After reading the first three chapters, I was overwhelmed. A neighbor, an acquaintance, or a friend could make the most incidental comment that could cause you to be arrested. For the most benign comment or no cause at all if a quota had to be met, you could be arrested and sentenced to no less than 10 years hard labor. From the October revolution of 1917 through the post-war years, huge swaths of the population were caught up in a system that not only presumed you had to be guilty of something, but preemptively punished you just in case.

I was astounded at the wholesale destruction of human dignity on such a vast scale. I was so overwhelmed, I had to put the book down for a time. With such pervasive accusation, betrayal, cruelty, fear, and suspicion inflicted on so many people, how could its effects not be felt for generations? Indeed the effects are being felt to the present day. A recent NPR feature titled "Epidemic of Addiction Threatens Russia's Future" describes the widespread alcohol and drug use that plagues Russian society today.

So what can I do? Perhaps not much for Russia. Russia is inaccessible to me both geographically and linguistically. Because of emigration and the internet, people may become accessible to me who otherwise would not be. But I don't have to go to Russia or seek out Russian people.
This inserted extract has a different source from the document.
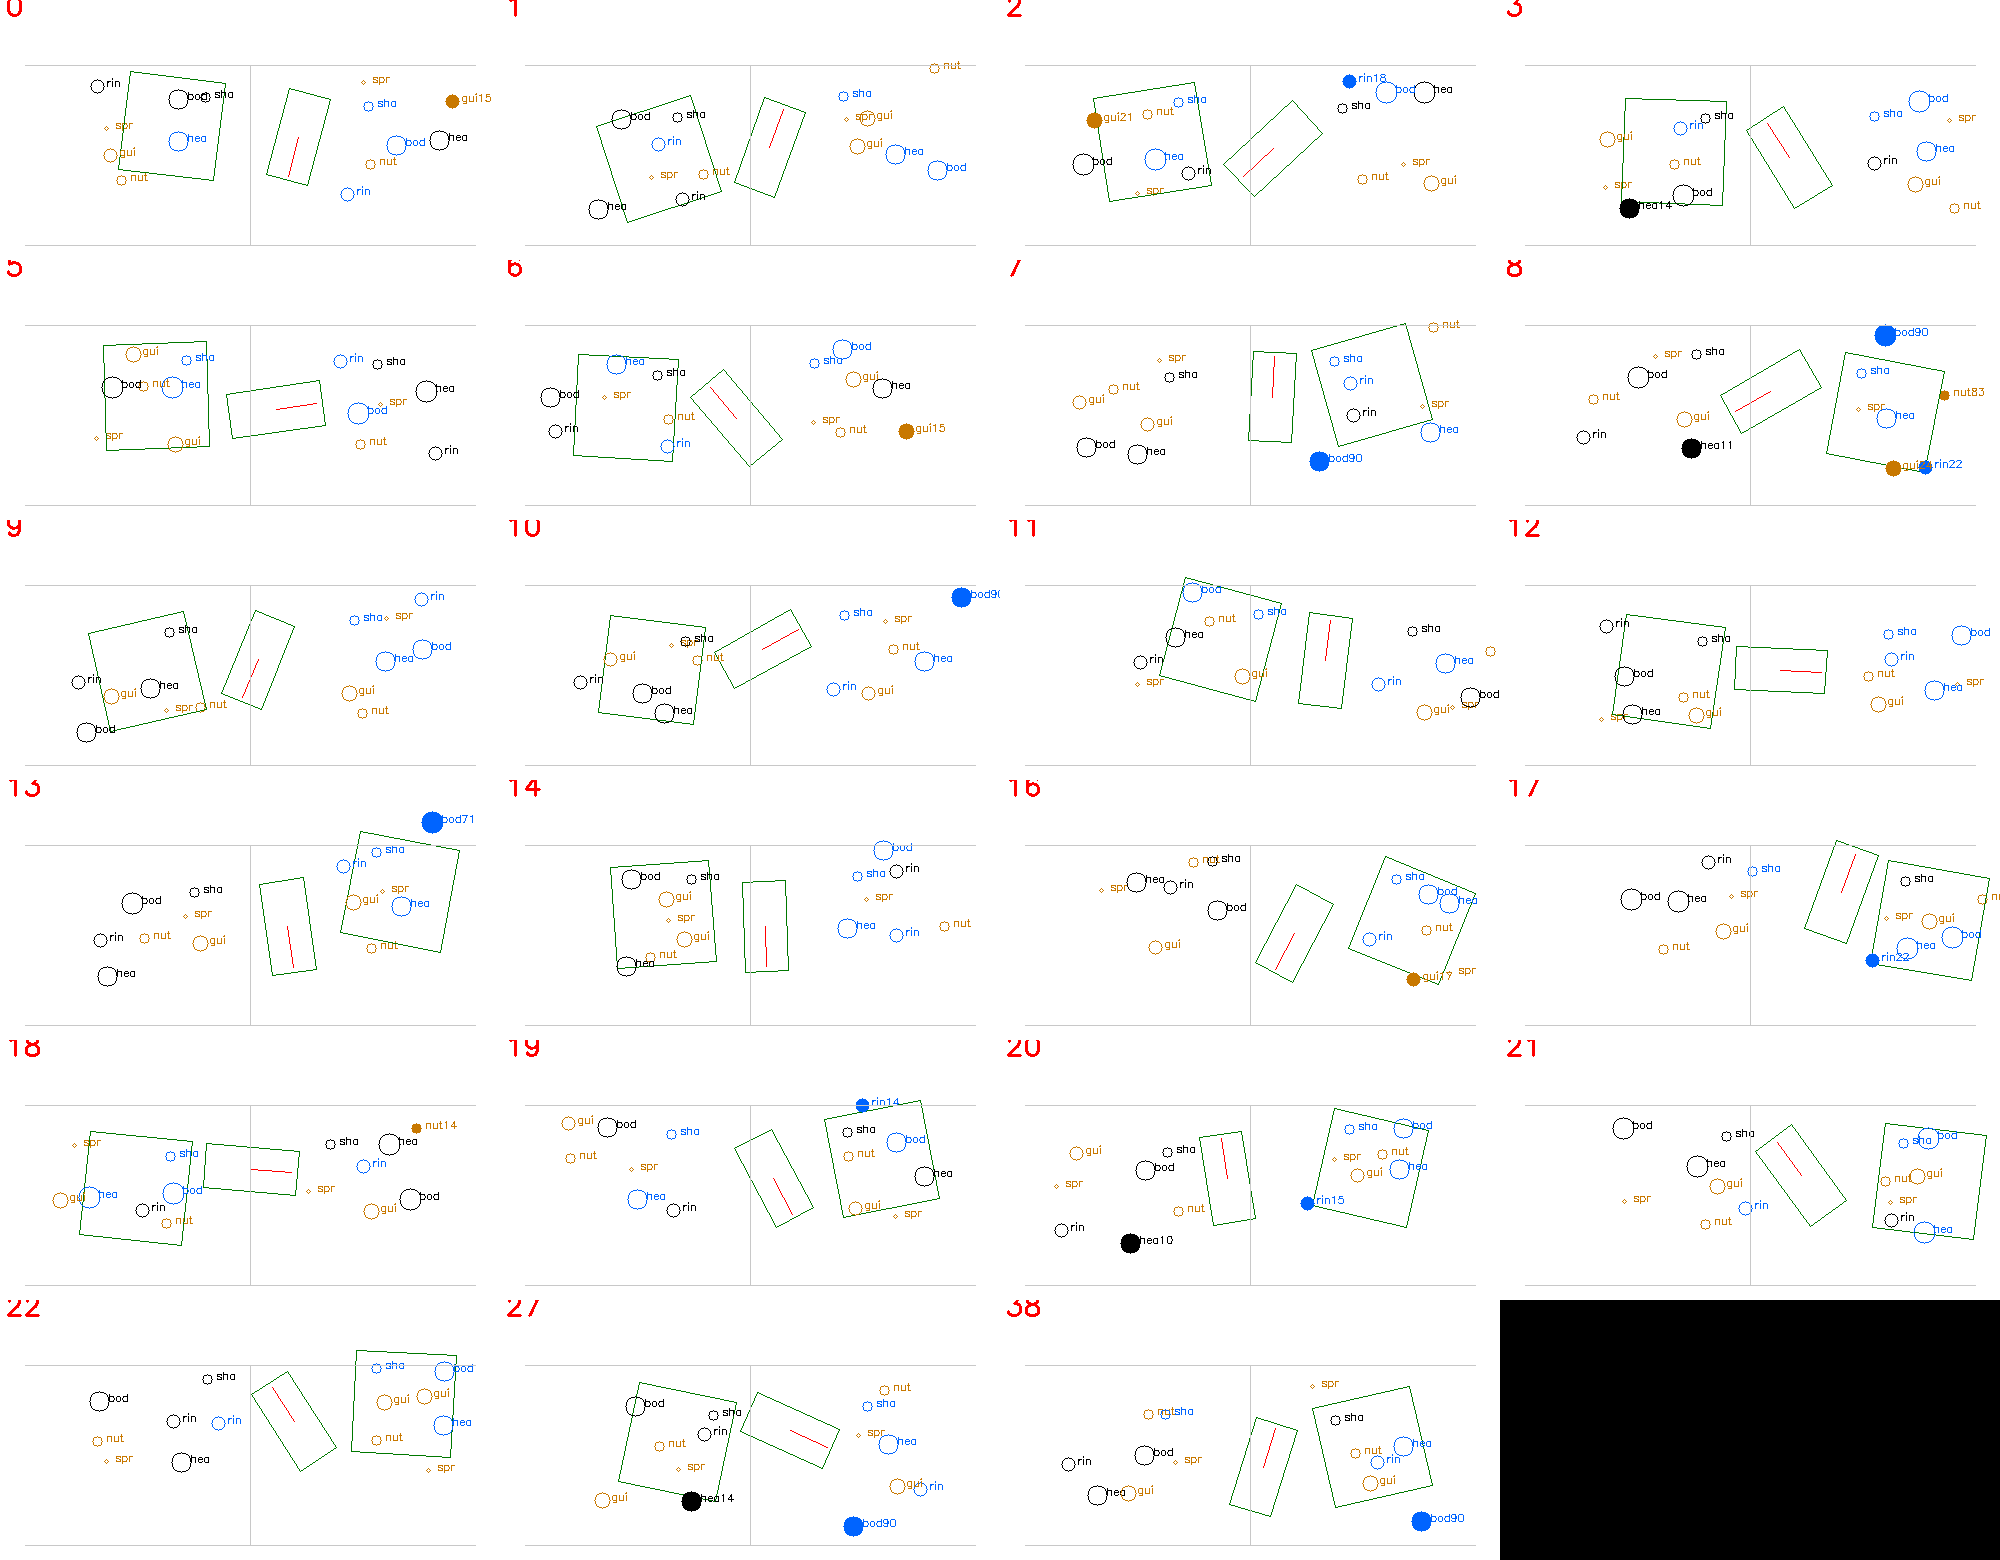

I don't have to look far to find people in pain and people that are addicted. Regardless of where we are in the world, the motivation for addiction is the same: to anesthetize pain and salve lack of purpose.

I cannot arrogantly presume that I know the existential angst that my friends and acquaintances may or may not be feeling. However, I can safely assume that, as much as human beings need food, clothing, and shelter, they need meaning. The fact that I am a Christian does not put me in a superior position; it only means that I have started on a purposeful journey. Viktor Frankl said, "our meaning in life is found as we help others find their meaning in life." That is why the answer is so elusive. We think we can find it by ourselves. It cannot be found on our own, as an individual pursuit, but only as we help others find it!